I've made an analysis. I took all packages listed at https://www.npmjs.com/~sindresorhus, tried to install them and to detect whether they have license on GitHub and whether they have the license attached to the resulting npm package distribution.

I'm attaching my dirty Python script I wrote to do the analysis, as well as the results of the analysis.

check.py sindresorhus-analysis.txt sindresorhus-packages.txt

GitHub Issues

Rowno commented 6 years ago

FYI, the package.json still specifies the license: https://github.com/sindresorhus/is-path-cwd/blob/master/package.json#L5

sonicdoe commented 6 years ago

@sindresorhus specifies a package’s files using the files array in package.json. Nowadays, npm always includes the license file but this hasn’t always been the case: see https://github.com/npm/npm/issues/5529 for the original feature request in 2014 and https://github.com/npm/npm/issues/12564 for a bug report in 2016.

I’m guessing the packages missing the license files have been published with a version of npm that did not include this feature (or which included the aforementioned bug).

honzajavorek commented 6 years ago

@rowno That’s not legally sufficient - you really need to attach the full license text, and the copyright notice.

honzajavorek commented 6 years ago

@sonicdoe So that means when someone uses files and they do not specify the license there explicitly, it is excluded from the package? :scream:

I thought it can only happen with .npmignore. That’s actually terrible news.
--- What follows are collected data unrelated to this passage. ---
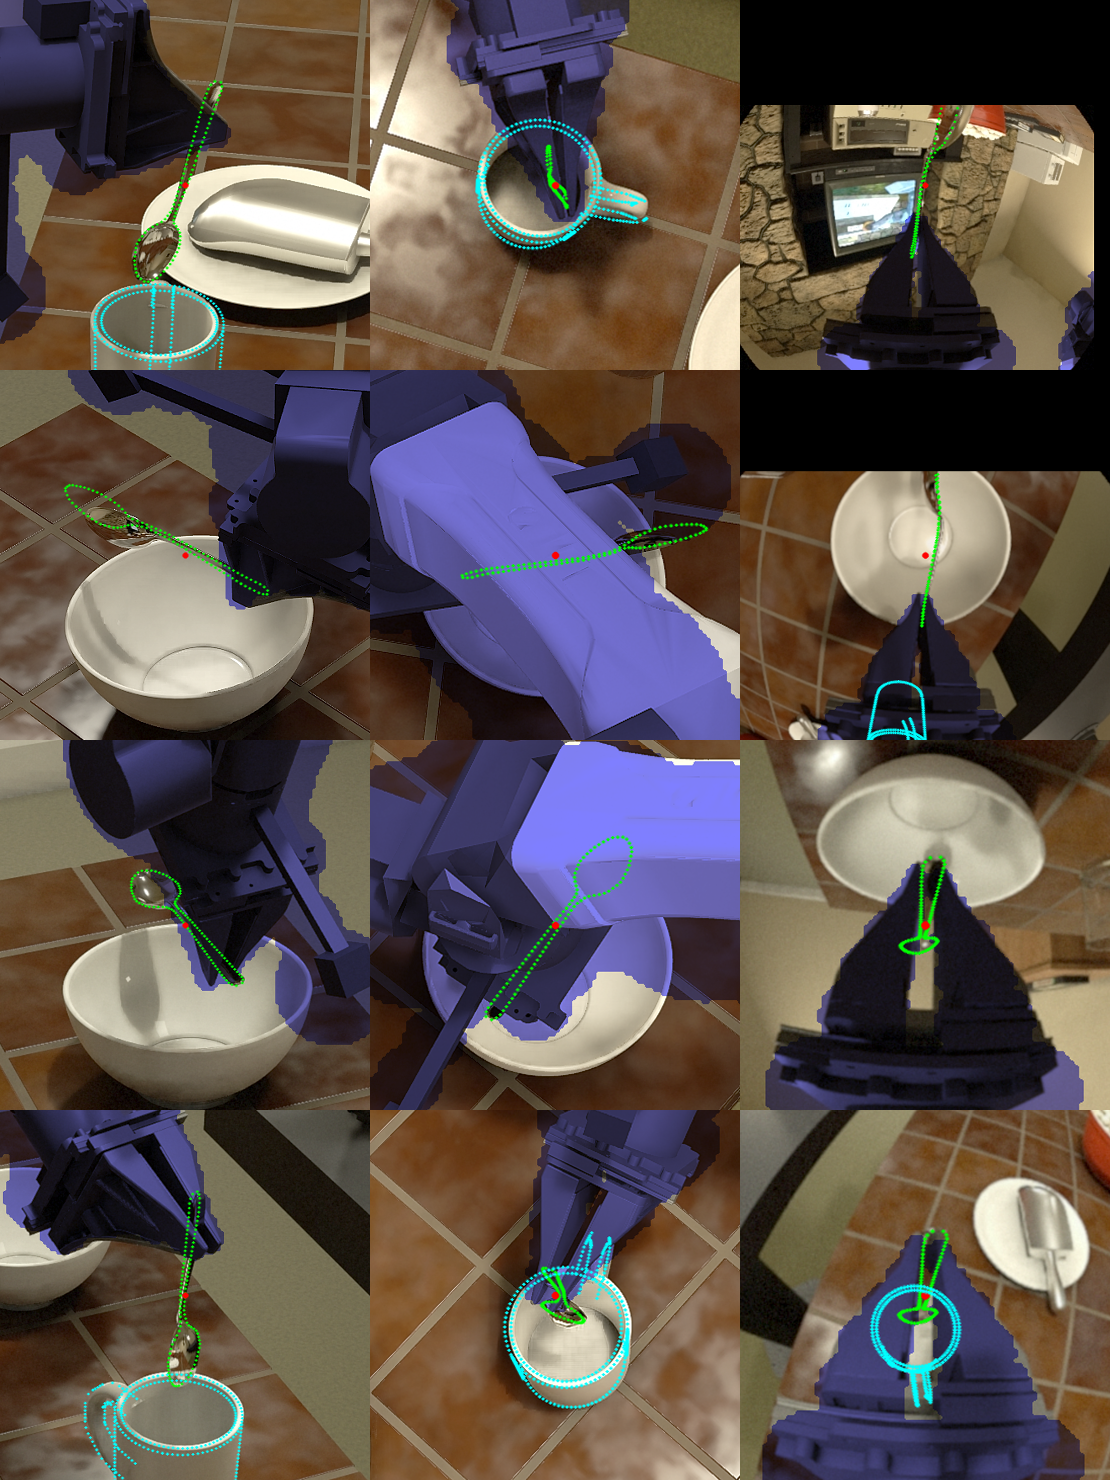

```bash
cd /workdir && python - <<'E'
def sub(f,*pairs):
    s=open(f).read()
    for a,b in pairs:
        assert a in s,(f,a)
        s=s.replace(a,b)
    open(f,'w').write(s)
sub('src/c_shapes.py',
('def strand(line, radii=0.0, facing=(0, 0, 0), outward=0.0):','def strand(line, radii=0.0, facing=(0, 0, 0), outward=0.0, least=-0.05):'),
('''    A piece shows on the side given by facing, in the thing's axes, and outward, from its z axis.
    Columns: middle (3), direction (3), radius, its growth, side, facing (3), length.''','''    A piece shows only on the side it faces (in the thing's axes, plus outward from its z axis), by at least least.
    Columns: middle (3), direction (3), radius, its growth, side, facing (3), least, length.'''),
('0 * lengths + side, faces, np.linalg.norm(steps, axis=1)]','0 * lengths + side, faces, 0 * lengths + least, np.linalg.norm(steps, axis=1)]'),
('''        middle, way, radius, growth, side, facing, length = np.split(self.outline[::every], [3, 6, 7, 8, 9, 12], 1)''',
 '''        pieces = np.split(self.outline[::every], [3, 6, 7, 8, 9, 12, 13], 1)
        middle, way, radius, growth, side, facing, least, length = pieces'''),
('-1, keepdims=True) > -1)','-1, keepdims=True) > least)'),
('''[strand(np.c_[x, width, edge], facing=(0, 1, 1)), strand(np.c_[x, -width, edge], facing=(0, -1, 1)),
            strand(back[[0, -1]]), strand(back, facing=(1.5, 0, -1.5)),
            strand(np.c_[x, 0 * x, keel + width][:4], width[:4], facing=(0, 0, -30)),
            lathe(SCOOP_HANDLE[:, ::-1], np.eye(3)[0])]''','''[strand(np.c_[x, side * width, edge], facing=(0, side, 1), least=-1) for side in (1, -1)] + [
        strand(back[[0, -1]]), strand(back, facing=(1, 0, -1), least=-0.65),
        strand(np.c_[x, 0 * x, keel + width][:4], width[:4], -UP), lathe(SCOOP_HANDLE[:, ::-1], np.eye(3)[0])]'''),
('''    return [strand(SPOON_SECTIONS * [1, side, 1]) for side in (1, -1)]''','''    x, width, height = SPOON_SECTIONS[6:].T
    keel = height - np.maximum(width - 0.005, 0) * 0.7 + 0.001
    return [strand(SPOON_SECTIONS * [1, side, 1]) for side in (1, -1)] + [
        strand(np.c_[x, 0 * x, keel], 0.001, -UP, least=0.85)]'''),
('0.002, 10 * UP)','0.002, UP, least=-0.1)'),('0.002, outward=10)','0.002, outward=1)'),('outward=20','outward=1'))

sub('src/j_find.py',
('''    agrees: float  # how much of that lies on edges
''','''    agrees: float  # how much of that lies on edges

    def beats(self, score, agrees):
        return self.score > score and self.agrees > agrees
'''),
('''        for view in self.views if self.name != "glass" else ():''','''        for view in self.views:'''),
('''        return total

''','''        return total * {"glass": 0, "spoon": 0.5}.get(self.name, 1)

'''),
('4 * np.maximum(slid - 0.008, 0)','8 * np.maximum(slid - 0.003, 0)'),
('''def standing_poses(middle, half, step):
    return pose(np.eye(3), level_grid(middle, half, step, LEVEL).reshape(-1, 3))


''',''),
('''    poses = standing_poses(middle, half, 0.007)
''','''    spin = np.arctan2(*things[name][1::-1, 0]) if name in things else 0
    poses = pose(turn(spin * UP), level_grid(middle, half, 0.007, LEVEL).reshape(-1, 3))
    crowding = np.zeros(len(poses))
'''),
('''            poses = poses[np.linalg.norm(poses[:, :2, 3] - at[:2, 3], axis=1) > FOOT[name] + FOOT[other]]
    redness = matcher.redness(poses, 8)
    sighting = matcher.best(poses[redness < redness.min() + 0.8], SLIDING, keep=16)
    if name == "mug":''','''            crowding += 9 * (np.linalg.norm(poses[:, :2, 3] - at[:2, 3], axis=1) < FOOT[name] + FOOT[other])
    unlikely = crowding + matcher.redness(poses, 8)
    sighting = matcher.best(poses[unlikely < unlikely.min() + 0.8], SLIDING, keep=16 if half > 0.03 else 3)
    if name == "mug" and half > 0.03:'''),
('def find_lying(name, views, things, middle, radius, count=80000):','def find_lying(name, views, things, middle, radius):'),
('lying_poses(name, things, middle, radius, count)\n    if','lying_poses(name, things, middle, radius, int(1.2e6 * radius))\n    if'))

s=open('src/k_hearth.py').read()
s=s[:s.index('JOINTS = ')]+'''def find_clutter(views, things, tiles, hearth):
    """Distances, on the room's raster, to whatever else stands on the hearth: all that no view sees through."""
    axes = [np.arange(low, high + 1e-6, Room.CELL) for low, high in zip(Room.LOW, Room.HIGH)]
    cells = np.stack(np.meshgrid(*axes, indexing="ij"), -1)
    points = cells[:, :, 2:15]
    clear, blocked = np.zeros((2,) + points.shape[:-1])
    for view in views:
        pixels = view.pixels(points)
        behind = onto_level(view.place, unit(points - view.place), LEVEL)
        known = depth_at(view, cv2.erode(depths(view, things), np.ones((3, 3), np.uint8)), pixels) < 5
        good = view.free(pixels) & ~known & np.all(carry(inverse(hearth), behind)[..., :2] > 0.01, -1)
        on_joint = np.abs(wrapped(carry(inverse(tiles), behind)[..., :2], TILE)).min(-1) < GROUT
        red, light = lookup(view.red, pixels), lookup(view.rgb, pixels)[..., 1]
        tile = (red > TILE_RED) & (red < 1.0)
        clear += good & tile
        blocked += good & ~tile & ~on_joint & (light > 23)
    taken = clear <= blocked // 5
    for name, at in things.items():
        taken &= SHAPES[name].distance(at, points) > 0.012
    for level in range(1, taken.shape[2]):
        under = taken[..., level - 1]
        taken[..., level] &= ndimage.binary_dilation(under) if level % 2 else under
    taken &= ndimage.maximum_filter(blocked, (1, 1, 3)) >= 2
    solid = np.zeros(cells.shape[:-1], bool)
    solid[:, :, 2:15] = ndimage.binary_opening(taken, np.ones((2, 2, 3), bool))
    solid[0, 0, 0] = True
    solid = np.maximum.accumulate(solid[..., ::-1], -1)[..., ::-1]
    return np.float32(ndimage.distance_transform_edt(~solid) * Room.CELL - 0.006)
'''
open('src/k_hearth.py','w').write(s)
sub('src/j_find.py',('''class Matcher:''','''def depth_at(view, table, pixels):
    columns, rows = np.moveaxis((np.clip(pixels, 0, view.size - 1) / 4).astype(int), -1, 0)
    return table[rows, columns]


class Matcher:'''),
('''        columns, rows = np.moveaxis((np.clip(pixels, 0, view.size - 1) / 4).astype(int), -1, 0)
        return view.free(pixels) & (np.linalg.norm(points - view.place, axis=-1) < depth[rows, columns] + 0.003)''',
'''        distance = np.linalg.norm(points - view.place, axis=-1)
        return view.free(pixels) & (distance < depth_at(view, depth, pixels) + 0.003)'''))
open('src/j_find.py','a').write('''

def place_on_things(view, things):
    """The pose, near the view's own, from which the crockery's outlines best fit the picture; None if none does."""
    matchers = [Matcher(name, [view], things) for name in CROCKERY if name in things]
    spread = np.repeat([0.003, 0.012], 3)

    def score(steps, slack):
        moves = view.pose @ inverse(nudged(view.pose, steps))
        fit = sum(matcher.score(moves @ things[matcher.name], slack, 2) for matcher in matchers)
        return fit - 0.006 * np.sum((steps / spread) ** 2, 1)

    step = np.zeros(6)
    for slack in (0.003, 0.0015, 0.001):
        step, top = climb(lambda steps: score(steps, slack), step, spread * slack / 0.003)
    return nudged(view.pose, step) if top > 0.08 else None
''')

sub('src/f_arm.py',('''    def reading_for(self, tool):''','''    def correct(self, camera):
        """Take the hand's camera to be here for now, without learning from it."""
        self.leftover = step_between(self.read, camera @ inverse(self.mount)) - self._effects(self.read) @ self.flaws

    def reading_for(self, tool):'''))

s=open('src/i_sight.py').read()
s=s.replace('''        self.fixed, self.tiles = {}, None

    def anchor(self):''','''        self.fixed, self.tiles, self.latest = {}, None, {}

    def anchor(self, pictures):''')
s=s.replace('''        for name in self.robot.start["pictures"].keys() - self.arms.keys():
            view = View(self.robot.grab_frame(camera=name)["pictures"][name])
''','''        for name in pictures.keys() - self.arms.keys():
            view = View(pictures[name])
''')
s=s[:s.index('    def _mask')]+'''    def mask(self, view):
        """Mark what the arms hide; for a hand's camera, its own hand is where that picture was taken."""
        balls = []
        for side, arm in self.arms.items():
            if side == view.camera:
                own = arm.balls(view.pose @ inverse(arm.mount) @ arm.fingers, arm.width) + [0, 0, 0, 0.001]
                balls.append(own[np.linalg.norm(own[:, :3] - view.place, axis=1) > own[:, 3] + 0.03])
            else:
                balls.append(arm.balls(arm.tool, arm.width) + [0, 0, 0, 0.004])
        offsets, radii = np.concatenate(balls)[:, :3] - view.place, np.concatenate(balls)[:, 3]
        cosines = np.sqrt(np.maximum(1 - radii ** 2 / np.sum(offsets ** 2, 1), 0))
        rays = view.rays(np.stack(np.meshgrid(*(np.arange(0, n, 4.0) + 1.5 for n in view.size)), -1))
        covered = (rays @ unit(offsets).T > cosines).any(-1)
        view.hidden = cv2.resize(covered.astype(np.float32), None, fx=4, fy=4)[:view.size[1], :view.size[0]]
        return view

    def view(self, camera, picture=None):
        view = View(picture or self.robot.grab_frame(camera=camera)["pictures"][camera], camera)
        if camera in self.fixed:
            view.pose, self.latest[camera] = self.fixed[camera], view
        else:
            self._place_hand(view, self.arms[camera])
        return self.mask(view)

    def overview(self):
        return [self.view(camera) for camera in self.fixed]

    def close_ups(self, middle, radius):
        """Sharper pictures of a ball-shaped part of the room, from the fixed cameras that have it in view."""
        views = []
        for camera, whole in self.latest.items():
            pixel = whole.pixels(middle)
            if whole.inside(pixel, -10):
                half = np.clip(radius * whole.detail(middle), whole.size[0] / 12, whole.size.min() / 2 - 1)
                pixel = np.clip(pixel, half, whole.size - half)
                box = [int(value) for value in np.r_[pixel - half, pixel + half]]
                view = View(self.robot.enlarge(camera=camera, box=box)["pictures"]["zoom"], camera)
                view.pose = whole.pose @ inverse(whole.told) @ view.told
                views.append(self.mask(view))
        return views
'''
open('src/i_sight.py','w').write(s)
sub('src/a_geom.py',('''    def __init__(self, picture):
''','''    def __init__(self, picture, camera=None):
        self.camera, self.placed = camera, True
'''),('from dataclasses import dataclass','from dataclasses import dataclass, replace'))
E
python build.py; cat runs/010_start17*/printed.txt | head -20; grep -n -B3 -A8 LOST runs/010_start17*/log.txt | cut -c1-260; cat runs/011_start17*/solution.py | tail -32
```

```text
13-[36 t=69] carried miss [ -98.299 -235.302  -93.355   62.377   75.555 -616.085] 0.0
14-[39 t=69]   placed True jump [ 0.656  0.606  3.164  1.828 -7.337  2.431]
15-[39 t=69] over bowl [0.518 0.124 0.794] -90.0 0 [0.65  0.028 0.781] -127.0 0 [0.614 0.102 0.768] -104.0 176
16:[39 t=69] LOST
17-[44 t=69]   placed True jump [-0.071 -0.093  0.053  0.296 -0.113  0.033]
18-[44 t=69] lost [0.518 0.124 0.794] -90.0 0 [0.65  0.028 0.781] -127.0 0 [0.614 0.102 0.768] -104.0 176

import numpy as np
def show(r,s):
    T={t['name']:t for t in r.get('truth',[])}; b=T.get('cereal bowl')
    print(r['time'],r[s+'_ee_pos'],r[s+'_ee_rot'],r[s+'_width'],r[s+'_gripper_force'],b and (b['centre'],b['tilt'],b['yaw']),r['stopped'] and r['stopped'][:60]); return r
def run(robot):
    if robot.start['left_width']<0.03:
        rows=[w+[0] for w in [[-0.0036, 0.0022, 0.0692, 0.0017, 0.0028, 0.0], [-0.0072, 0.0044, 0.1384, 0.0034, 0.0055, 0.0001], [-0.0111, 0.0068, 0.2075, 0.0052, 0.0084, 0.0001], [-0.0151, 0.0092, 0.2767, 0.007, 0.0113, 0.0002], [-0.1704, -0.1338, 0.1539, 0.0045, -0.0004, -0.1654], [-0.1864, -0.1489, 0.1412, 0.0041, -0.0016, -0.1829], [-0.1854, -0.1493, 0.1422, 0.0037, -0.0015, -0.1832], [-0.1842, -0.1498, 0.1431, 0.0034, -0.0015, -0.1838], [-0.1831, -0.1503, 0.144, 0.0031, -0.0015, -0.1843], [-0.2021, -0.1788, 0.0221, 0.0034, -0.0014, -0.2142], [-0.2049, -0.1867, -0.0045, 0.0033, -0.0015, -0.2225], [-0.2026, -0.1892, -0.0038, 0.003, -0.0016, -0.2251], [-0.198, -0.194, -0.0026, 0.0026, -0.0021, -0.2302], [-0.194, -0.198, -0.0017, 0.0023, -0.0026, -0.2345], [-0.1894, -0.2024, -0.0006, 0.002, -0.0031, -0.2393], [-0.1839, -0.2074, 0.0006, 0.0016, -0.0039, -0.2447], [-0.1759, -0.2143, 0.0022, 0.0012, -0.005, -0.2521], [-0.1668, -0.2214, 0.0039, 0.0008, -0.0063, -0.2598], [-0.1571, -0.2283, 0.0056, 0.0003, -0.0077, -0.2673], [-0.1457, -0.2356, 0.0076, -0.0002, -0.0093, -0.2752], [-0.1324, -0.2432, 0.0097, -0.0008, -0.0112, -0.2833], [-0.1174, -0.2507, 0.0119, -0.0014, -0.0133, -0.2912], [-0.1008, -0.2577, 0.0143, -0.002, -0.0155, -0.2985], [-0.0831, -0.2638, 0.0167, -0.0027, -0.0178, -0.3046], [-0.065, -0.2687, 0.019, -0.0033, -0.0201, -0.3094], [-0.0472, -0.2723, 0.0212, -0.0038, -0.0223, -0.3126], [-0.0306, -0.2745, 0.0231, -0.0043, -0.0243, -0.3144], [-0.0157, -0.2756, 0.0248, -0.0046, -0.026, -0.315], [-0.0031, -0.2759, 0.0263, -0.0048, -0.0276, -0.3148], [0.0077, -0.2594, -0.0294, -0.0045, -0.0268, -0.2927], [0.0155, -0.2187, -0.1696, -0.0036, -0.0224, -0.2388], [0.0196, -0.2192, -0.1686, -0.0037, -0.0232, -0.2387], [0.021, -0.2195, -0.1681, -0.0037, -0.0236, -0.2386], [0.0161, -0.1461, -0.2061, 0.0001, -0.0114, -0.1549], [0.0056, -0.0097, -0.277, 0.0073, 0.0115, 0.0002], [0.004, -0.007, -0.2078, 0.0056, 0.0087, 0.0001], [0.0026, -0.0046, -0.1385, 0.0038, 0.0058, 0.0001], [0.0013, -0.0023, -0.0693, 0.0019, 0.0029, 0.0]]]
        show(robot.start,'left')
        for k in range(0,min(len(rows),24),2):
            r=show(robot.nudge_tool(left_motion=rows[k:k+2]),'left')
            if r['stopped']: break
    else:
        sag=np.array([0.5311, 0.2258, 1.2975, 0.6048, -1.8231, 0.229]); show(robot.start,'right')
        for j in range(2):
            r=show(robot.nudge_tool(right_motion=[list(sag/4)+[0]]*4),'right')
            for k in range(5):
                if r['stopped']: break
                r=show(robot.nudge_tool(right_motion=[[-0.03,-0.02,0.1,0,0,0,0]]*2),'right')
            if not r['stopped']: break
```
honzajavorek commented 6 years ago

I mean, used to exclude, as you say it shouldn’t be the case anymore. But still. That means hundreds of code in npm is effectively unlicensed.

honzajavorek commented 6 years ago

I filed issues on projects with names beginning to is-. I don't want to be a PITA, but as many npm projects depend on these, they're transitively problematic regarding licensing and it causes problems to my projects. I'm open to help with resolving the issues as much as I can, as a contributor. Possibly, I'll be opening Pull Requests with the license being added to files and with a patch version bumped, so @sindresorhus isn't overwhelmed much by this issue.

sindresorhus commented 6 years ago

Thanks for reporting this, @honzajavorek. I'll get them all fixed soon.

sindresorhus commented 6 years ago

This was solved a long time ago but I forgot to comment back here.

I'm not involved in the Grunt project anymore, so I can't handle the grunt-contrib-* modules.